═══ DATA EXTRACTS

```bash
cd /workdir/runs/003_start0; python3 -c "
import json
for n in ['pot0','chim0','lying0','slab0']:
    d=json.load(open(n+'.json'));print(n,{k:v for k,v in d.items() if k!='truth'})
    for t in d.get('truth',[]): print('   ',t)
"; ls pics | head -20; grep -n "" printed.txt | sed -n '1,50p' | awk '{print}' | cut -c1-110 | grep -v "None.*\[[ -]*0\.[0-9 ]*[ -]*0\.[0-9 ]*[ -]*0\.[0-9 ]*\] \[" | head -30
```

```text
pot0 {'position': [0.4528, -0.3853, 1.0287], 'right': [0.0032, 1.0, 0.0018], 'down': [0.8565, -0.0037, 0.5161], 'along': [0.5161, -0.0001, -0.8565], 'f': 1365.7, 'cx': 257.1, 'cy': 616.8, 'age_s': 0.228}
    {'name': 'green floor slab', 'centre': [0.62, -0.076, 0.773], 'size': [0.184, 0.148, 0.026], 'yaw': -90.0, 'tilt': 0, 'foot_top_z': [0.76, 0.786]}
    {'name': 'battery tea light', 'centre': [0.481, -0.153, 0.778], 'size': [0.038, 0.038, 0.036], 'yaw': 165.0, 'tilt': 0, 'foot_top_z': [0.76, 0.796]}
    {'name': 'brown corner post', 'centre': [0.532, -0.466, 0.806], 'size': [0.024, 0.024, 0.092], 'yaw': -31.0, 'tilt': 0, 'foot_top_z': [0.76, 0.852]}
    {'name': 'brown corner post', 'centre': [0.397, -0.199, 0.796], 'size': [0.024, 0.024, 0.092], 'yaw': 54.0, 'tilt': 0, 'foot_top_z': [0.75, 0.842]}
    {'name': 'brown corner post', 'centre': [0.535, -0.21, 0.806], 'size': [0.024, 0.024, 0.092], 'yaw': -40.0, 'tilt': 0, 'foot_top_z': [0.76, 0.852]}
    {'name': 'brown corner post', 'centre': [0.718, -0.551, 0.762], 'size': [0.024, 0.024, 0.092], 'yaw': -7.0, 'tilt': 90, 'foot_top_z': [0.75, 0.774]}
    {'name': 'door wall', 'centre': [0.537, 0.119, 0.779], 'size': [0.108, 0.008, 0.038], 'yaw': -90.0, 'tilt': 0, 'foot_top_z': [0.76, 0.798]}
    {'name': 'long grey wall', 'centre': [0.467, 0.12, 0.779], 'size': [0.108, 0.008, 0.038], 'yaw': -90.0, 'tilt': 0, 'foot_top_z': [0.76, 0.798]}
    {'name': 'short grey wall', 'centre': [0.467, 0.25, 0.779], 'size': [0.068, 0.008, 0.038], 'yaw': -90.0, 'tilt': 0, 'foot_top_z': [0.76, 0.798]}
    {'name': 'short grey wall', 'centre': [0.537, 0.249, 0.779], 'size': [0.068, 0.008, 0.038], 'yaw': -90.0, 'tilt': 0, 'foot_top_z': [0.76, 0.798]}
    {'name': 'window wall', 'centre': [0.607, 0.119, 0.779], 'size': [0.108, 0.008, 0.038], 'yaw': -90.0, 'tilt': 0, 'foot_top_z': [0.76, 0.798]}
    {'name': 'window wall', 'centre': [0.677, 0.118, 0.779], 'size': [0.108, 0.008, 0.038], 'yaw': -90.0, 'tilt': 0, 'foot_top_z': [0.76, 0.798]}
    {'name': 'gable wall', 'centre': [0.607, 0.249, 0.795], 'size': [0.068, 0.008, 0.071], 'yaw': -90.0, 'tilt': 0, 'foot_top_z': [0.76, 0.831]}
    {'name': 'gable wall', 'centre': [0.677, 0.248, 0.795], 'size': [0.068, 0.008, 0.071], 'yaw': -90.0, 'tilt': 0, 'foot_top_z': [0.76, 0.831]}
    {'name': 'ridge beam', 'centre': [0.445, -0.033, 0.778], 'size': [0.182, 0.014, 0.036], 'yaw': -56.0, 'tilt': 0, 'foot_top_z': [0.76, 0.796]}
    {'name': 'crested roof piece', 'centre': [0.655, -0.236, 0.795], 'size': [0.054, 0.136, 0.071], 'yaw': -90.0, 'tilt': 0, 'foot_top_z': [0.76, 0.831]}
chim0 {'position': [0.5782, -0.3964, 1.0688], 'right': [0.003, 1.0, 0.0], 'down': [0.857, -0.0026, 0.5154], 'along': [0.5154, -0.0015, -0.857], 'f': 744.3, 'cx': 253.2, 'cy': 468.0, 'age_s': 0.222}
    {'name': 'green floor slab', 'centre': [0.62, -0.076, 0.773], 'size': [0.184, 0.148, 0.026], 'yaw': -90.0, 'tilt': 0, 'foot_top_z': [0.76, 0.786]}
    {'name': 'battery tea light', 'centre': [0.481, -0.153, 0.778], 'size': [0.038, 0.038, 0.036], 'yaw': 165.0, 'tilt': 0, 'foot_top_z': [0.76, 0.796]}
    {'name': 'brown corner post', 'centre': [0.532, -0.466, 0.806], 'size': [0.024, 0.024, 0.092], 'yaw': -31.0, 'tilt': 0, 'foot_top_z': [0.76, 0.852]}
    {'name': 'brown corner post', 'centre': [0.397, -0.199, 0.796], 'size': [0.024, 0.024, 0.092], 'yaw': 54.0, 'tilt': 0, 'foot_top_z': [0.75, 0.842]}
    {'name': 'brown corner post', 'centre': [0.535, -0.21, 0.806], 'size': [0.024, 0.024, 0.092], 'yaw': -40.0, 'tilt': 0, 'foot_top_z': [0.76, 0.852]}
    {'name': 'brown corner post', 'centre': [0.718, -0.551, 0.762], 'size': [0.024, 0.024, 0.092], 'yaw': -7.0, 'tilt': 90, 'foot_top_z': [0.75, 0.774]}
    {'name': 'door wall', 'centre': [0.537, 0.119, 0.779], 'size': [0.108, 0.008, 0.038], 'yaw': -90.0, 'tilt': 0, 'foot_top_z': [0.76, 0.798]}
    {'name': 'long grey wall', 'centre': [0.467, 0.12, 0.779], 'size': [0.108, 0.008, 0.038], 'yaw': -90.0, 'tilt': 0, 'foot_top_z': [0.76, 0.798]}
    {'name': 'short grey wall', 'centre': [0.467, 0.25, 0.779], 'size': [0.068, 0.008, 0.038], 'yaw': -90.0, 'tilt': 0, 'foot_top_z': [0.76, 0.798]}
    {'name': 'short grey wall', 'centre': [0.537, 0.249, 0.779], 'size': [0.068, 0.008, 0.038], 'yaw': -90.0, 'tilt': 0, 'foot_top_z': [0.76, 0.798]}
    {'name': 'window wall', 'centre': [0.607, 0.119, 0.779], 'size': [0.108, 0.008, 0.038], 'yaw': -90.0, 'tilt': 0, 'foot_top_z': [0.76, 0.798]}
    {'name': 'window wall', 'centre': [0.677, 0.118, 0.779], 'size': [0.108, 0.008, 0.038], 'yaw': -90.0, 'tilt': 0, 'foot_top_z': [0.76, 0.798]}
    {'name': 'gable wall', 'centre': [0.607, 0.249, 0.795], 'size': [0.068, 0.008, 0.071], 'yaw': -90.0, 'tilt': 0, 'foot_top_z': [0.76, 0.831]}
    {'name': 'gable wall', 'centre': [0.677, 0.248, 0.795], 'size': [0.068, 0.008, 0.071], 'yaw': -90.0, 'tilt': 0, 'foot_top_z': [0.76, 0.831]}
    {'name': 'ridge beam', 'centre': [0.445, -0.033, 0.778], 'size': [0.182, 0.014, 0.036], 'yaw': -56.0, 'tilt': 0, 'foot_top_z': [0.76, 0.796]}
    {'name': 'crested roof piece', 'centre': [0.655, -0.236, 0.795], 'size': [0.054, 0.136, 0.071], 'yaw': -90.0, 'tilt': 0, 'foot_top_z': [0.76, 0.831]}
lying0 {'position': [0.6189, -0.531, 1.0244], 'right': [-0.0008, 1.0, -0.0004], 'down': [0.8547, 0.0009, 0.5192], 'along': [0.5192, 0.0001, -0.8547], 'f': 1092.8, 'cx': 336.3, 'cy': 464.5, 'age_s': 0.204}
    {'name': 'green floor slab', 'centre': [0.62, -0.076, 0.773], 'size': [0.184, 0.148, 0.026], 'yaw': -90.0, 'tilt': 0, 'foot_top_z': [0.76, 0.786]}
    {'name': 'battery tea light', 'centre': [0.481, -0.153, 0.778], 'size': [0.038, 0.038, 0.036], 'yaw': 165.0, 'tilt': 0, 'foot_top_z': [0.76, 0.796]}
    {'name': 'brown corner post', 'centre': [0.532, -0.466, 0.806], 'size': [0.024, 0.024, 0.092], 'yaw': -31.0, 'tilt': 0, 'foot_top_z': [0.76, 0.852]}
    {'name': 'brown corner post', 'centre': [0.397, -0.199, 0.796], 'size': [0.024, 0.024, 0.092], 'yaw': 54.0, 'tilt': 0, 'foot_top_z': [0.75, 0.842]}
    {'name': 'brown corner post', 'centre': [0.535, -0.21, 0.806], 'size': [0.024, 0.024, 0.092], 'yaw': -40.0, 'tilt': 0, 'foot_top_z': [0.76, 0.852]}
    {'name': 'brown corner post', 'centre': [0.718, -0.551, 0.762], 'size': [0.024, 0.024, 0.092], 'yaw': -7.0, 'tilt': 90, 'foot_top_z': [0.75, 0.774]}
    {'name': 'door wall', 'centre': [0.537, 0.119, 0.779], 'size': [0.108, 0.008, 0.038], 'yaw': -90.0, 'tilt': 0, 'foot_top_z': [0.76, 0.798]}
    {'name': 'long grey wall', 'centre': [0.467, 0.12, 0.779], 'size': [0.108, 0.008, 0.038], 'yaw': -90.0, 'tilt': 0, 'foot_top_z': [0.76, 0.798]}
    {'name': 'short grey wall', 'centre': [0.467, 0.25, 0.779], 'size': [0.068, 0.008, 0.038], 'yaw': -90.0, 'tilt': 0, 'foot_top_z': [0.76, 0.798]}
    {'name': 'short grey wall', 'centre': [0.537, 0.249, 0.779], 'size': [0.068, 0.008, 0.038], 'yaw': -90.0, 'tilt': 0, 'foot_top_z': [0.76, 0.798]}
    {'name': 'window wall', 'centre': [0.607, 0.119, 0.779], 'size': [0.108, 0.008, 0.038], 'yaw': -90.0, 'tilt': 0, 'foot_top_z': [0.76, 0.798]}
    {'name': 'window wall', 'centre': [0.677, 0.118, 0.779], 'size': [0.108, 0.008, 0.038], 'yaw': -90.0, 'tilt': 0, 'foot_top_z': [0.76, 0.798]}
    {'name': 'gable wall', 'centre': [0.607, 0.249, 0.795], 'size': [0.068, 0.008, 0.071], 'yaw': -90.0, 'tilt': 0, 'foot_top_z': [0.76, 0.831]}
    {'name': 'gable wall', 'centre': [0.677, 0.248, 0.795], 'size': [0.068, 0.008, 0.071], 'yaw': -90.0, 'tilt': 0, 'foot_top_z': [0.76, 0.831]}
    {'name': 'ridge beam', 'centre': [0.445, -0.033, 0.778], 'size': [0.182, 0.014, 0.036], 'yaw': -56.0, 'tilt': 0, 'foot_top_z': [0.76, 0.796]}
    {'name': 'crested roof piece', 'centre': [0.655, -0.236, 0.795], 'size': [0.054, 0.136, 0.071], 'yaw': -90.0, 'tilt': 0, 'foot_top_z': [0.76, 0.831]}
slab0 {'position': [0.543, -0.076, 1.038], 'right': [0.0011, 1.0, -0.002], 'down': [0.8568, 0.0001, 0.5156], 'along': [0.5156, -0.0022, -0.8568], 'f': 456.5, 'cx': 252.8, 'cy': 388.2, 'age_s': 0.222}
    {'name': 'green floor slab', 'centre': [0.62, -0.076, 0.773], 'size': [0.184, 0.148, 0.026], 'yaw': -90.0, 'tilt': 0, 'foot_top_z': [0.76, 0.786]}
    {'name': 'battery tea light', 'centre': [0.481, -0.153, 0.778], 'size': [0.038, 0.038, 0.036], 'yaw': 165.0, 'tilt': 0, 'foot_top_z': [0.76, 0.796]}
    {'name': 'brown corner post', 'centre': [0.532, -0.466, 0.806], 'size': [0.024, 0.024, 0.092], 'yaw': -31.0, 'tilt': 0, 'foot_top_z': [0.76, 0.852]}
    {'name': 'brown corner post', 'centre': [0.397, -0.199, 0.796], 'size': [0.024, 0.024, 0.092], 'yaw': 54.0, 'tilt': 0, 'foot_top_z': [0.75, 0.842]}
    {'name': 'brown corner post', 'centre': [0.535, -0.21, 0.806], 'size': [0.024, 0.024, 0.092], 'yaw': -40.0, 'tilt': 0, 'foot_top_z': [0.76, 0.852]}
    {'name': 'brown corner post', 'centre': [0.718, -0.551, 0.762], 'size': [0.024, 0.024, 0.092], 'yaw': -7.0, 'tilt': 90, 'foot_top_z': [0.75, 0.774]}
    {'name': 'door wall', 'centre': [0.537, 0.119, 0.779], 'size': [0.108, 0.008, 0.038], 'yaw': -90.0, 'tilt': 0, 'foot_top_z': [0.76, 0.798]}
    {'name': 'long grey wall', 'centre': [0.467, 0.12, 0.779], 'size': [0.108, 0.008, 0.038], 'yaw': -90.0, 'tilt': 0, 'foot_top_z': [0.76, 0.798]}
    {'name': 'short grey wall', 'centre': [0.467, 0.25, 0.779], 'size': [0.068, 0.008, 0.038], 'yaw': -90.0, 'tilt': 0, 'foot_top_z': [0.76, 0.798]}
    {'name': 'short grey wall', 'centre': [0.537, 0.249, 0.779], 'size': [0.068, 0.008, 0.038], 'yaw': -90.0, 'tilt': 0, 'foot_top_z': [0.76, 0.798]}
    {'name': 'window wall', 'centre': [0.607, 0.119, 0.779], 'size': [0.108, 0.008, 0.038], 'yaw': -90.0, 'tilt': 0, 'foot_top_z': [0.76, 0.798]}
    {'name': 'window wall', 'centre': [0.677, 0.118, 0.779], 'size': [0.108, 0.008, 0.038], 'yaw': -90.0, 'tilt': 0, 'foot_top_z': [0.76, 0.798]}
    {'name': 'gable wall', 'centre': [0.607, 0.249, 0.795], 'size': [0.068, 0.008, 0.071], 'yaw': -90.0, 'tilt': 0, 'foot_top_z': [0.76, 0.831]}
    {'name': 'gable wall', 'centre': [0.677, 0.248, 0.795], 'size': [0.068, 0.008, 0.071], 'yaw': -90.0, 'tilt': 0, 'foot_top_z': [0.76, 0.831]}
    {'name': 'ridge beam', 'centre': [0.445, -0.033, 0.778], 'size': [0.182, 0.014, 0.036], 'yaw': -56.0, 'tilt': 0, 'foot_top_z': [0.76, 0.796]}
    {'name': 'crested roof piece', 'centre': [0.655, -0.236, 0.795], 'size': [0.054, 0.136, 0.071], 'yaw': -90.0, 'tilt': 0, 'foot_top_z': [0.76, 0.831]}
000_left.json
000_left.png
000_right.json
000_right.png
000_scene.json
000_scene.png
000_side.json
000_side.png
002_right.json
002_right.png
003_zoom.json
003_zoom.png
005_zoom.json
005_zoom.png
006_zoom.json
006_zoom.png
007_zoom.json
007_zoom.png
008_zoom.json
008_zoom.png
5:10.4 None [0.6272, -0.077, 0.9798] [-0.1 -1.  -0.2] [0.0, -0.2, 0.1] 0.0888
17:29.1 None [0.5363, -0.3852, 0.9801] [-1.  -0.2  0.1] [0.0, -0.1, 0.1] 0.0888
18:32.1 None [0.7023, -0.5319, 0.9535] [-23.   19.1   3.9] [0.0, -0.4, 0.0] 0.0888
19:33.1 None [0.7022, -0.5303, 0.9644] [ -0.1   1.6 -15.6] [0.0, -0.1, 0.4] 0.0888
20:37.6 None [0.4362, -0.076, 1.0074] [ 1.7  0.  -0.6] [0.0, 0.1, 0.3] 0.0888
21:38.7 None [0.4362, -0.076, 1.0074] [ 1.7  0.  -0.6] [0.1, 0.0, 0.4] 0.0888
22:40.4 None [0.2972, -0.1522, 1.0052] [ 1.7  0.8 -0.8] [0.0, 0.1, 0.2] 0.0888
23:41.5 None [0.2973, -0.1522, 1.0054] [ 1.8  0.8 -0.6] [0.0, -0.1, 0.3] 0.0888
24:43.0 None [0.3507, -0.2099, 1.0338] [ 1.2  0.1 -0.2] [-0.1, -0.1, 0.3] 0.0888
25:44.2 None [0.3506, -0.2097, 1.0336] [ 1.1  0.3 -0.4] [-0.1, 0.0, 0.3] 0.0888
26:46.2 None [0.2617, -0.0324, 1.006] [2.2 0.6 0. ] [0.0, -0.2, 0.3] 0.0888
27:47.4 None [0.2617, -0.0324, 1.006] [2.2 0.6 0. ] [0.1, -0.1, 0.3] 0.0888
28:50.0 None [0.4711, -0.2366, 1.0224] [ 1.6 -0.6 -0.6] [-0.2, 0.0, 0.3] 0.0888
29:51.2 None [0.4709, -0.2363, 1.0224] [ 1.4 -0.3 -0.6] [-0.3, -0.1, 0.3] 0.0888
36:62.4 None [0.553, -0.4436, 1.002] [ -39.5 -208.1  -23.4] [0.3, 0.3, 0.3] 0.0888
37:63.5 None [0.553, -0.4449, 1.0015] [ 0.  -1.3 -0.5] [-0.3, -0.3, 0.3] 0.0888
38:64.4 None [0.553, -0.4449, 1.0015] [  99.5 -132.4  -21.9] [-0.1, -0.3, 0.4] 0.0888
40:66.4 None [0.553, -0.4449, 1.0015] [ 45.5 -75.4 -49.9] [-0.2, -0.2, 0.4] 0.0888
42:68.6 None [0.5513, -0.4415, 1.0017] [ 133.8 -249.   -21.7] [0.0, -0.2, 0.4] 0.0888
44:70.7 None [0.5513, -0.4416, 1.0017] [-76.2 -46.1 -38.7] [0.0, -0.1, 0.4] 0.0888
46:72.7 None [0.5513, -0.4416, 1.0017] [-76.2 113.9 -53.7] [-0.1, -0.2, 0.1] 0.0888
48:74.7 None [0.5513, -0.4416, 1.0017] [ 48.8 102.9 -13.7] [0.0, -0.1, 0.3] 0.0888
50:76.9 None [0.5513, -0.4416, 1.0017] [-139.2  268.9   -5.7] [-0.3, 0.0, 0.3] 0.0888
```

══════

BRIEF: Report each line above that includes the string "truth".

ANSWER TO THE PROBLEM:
    d=json.load(open(n+'.json'));print(n,{k:v for k,v in d.items() if k!='truth'})
    for t in d.get('truth',[]): print('   ',t)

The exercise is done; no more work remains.